目次
ブックマーク
応援する
いいね!
コメント
シェア
通報
第10話 聖域への侵入

「お姉さま!」

 宴を楽しんでいるところにオーリヤから思念が送られてきた。

 席を立って皆から離れる。思念での会話は他人に聞かれることはないのだが、癖でそうしてしまう。

「オーリヤ、どうしたの?」

「大変なんです!天界に魔王の軍勢が攻め込んできました!」

「なんですって!?」

「突然のことでこっちは大混乱です。私たちに気づかれることなく侵入できるなんて…………。お姉さま、勇者様を、サンタ様をこっちに呼んでください!どうか――」

「……!?オーリヤ?どうしたの!?」

 オーリヤとの会話が切れた。こんなことははじめてだった。

「ヴィいや、どうしたね?」

「サンタさん……。さっき妹から急報がありました。どうやら天界に魔王軍が攻め込んできたらしいのです」

「なんと」

「オーリヤはサンタさんを天界に連れてくるよう言っていました……いったい何が」

「分かった。急ぎ向かおう。取返しがつかなくなる前に」

「はい!」

 私は村長に急用ができたため村から離れると伝えた。

 村長をはじめ、村人と亜人たちは残念がっていた。しかし無駄に引き留めようとはしなかった。

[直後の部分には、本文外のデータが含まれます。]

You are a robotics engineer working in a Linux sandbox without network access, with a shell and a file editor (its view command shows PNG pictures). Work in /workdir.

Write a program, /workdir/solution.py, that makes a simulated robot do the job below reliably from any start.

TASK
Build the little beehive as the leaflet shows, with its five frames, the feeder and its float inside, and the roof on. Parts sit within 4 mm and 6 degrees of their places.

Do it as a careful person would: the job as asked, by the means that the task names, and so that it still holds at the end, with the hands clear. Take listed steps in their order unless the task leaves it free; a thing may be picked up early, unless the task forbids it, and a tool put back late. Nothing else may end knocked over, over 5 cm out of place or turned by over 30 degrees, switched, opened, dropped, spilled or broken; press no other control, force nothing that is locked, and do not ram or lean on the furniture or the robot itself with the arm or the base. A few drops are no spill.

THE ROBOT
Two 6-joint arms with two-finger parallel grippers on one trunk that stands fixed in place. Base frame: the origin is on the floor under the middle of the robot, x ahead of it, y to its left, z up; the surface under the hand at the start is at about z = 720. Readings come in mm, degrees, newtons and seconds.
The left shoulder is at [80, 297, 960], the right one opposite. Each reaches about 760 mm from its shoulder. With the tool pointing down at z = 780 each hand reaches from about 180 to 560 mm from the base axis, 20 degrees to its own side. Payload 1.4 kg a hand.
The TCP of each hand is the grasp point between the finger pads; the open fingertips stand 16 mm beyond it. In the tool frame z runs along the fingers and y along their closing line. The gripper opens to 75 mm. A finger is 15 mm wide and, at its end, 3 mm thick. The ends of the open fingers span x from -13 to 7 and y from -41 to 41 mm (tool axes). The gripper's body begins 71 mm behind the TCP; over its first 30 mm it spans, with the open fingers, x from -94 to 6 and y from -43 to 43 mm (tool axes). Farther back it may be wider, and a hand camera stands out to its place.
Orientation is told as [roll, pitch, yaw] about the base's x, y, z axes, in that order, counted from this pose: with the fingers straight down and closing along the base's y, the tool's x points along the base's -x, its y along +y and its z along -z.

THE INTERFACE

 天界の宮殿に戻るための呪文を詠唱する。ほんのわずかな間だったが、彼らは私たちを見送ってくれた。

 宮殿に戻った私は、空気中に漂っている聖なるオーラが穢されているのが分かった。フィンディラムが誕生してからこんなことははじめてだった。周囲では衛兵たちが武器を携え正門へと駆けている。

「お姉さま!」

 オーリヤの声がした。振り向くと奥の方からこちらへ向かって慌ただしく走って来ている。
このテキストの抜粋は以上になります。